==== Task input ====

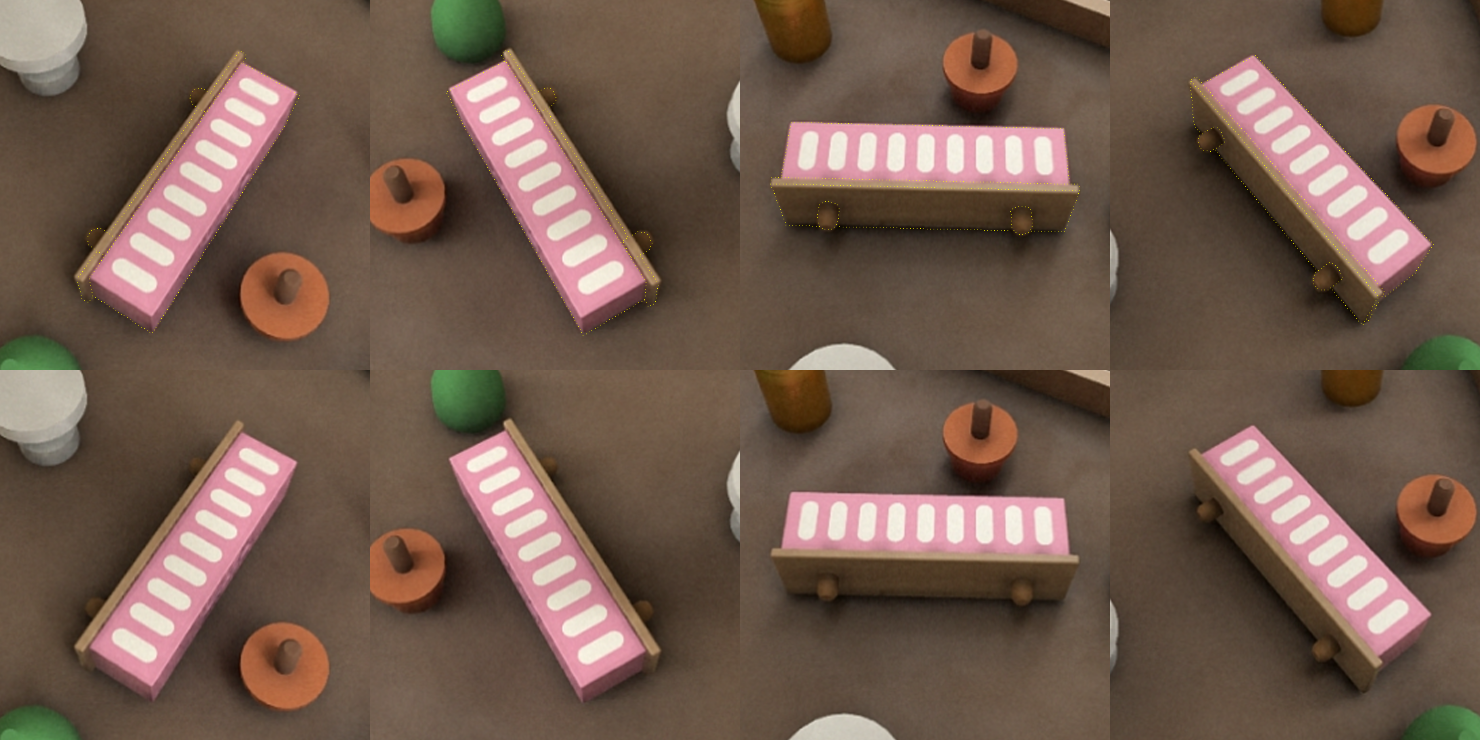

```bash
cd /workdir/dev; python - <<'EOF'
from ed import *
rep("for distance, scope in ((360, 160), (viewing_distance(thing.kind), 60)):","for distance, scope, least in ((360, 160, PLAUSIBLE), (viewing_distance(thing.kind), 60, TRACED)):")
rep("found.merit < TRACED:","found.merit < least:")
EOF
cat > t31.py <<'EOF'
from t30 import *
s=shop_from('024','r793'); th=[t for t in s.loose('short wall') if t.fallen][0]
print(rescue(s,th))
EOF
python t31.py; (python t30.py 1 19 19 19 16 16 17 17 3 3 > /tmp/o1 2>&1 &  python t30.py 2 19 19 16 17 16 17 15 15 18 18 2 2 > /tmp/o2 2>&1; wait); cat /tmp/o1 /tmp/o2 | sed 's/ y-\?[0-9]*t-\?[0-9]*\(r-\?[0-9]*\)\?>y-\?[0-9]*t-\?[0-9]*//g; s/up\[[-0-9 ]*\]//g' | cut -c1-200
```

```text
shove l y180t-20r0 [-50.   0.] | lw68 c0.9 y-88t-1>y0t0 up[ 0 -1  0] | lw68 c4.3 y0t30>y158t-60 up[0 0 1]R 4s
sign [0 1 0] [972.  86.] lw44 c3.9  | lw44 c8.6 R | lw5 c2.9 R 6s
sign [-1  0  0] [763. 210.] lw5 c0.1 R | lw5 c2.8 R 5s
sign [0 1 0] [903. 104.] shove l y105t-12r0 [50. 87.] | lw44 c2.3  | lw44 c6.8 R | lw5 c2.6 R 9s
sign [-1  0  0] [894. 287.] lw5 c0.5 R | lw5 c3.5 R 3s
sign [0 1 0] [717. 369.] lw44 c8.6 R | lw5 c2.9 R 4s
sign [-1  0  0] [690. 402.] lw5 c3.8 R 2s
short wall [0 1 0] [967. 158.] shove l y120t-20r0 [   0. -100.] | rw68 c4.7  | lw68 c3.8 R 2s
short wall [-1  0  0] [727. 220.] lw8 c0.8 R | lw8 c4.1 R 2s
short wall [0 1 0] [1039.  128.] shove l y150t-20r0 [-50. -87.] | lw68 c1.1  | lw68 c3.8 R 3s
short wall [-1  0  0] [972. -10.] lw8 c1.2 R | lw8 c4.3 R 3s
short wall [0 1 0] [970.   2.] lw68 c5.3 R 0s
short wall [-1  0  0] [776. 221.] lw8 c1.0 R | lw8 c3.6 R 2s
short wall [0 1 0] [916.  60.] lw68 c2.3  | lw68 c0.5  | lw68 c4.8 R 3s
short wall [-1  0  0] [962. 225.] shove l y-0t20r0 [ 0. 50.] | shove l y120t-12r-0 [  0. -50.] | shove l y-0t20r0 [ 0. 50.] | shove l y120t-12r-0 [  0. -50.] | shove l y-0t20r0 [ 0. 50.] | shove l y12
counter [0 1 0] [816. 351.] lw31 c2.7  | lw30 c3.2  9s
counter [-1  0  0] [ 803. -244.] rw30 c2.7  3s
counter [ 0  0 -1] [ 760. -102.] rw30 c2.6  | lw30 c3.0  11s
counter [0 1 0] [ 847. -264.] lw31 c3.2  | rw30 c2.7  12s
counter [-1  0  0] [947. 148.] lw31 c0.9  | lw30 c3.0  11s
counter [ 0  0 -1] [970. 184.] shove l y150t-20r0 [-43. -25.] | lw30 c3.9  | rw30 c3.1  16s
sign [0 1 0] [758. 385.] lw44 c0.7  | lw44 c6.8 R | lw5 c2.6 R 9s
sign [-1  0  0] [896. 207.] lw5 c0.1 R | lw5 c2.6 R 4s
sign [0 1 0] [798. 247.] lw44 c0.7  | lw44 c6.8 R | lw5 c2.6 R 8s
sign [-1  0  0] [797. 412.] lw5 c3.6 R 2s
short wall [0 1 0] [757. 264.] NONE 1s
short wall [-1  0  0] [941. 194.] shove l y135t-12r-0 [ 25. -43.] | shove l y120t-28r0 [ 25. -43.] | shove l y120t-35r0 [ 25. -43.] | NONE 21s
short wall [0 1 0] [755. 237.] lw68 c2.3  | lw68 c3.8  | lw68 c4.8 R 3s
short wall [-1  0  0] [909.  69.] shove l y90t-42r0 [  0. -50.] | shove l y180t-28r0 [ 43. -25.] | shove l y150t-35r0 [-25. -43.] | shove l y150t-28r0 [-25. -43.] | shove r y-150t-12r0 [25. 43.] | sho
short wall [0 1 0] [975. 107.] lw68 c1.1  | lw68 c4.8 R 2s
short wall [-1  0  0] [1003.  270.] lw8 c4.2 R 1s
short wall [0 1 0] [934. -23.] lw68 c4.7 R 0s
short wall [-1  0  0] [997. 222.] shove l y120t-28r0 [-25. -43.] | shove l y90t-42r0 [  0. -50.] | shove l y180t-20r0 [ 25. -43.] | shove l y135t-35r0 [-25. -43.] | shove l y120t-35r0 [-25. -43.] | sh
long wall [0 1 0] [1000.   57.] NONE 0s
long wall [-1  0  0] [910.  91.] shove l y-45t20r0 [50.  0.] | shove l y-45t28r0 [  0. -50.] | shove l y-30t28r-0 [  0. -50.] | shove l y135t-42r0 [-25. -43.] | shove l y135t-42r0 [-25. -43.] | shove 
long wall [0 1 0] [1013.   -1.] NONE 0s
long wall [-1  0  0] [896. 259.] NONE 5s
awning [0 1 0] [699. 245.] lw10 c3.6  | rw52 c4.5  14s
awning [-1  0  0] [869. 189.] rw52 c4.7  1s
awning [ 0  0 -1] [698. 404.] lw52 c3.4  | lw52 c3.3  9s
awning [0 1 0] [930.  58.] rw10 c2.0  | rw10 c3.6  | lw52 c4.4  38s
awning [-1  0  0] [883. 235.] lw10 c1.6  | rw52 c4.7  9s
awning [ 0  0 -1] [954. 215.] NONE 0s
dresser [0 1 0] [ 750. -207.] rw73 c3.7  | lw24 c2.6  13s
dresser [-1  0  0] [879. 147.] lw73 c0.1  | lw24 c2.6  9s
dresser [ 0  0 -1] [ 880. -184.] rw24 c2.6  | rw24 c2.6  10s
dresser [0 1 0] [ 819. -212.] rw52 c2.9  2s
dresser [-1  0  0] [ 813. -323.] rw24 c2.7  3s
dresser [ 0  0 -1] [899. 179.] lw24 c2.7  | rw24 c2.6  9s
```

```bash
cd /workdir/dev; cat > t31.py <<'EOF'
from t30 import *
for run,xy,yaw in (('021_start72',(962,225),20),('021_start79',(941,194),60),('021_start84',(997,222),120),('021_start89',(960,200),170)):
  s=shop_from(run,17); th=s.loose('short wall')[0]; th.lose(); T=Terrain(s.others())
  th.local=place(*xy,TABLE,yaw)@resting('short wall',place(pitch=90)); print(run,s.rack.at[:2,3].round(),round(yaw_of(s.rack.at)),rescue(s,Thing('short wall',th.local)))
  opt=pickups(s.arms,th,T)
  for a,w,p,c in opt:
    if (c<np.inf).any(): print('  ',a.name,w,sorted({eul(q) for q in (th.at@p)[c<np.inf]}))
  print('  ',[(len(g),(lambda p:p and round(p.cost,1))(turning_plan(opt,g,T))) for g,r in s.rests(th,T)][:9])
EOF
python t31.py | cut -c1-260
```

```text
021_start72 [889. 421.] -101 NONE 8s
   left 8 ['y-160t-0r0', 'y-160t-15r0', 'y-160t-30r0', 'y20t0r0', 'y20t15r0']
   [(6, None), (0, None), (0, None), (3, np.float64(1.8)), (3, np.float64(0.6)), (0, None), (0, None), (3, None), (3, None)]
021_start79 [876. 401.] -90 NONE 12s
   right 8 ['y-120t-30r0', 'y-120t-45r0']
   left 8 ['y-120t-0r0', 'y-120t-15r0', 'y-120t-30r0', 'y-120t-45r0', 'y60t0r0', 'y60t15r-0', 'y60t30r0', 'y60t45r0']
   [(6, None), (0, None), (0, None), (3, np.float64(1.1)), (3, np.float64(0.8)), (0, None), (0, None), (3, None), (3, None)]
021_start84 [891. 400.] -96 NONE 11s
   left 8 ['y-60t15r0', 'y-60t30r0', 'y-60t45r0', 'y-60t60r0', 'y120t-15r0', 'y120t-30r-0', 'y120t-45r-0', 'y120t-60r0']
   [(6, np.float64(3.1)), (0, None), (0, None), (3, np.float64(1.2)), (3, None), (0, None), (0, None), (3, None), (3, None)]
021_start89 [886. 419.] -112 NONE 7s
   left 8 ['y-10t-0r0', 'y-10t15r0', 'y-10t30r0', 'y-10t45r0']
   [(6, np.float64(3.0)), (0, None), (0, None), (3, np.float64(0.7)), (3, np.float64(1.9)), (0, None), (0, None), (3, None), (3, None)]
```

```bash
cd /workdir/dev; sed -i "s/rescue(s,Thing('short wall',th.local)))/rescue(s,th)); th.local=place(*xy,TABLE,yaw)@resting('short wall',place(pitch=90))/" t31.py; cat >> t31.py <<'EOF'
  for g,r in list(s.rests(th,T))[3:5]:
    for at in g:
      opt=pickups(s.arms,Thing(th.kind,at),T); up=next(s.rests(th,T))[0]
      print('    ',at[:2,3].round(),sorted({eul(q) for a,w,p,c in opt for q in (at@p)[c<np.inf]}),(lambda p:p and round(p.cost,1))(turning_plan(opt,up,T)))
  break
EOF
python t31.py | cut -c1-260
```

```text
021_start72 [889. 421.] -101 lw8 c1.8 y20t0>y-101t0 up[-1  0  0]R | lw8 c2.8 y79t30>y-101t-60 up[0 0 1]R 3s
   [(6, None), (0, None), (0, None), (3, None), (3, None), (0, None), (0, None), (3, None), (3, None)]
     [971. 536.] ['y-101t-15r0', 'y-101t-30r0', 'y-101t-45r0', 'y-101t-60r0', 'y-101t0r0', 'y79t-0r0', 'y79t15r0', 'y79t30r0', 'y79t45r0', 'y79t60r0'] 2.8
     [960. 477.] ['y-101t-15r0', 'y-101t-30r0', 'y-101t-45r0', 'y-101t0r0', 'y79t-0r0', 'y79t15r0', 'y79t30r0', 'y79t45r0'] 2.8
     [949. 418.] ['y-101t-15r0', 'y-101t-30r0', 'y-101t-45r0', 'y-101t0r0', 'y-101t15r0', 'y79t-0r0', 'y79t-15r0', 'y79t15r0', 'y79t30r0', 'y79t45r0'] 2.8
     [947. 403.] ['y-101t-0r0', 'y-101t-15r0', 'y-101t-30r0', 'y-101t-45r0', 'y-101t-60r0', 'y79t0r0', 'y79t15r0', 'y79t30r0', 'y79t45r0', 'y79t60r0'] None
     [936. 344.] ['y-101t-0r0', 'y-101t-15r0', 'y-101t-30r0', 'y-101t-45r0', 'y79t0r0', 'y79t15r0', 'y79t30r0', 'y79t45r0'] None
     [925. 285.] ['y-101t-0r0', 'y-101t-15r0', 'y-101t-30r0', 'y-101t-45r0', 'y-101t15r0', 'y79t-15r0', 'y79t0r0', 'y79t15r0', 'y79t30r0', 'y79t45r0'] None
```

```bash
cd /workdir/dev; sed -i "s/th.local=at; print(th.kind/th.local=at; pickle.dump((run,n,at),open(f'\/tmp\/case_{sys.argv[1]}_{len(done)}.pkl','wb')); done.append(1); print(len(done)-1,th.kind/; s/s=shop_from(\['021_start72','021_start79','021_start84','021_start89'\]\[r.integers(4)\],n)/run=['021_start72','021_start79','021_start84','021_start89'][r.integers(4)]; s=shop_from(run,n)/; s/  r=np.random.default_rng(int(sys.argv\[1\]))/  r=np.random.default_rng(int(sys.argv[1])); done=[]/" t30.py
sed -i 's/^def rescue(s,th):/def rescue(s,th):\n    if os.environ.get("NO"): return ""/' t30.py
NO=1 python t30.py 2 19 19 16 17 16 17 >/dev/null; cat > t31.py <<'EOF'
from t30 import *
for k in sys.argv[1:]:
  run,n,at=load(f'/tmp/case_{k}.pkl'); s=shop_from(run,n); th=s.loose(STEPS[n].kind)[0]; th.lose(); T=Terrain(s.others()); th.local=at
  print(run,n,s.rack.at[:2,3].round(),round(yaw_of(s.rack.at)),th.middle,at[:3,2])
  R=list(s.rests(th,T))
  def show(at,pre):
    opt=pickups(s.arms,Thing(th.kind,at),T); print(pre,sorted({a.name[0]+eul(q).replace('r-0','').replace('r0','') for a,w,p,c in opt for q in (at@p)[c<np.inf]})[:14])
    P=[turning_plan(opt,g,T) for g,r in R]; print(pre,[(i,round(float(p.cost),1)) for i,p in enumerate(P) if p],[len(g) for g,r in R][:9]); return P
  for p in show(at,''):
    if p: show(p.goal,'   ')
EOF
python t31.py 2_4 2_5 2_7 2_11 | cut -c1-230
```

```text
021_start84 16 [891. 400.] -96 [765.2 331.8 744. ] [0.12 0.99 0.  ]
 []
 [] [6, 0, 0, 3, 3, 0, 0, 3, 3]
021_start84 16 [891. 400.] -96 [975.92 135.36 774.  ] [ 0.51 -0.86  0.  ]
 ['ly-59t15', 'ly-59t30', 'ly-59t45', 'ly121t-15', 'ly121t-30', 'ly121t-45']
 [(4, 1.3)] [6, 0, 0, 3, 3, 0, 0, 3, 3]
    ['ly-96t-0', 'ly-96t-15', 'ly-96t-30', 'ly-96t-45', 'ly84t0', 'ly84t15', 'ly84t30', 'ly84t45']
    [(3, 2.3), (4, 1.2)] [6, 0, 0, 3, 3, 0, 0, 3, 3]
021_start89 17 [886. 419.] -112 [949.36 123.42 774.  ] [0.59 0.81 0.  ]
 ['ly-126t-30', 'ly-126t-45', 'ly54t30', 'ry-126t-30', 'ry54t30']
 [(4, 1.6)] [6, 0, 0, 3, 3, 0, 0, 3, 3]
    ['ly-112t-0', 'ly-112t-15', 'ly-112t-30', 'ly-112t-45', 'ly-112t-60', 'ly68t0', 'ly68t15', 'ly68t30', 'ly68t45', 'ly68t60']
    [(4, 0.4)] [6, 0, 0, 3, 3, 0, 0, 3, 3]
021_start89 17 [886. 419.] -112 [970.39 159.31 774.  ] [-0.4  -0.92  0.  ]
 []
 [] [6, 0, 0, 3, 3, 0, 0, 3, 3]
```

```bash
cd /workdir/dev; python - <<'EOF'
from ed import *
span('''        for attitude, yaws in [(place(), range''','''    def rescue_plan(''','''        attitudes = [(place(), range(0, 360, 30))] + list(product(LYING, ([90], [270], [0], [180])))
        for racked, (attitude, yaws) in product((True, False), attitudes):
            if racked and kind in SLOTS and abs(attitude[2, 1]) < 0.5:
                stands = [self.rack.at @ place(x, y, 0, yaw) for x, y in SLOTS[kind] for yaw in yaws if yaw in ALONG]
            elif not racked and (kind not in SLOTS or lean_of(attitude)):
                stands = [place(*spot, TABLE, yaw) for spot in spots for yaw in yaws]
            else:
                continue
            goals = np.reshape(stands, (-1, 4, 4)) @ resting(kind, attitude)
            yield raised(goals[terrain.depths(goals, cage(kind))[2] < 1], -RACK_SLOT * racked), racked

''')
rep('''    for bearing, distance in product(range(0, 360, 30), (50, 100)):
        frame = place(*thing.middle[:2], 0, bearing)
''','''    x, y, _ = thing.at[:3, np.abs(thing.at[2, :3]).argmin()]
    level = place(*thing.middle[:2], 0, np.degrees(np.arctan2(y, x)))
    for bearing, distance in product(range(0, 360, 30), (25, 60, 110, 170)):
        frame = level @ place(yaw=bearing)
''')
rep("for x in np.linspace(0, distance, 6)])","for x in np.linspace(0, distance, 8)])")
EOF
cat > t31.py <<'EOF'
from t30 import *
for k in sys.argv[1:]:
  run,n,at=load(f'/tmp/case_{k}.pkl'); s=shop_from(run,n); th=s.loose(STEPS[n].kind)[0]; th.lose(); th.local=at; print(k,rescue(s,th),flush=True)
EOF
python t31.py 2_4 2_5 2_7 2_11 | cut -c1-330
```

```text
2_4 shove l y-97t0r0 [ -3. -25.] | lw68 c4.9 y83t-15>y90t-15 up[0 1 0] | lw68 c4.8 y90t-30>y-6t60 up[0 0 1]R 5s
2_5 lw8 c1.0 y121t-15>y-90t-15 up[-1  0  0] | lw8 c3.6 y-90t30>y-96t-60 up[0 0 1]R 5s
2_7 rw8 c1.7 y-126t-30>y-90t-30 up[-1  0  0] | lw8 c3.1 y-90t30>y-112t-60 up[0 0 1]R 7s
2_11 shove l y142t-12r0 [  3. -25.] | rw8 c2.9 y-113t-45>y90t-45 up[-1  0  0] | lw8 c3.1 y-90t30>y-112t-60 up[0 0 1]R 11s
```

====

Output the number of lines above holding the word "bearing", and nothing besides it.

4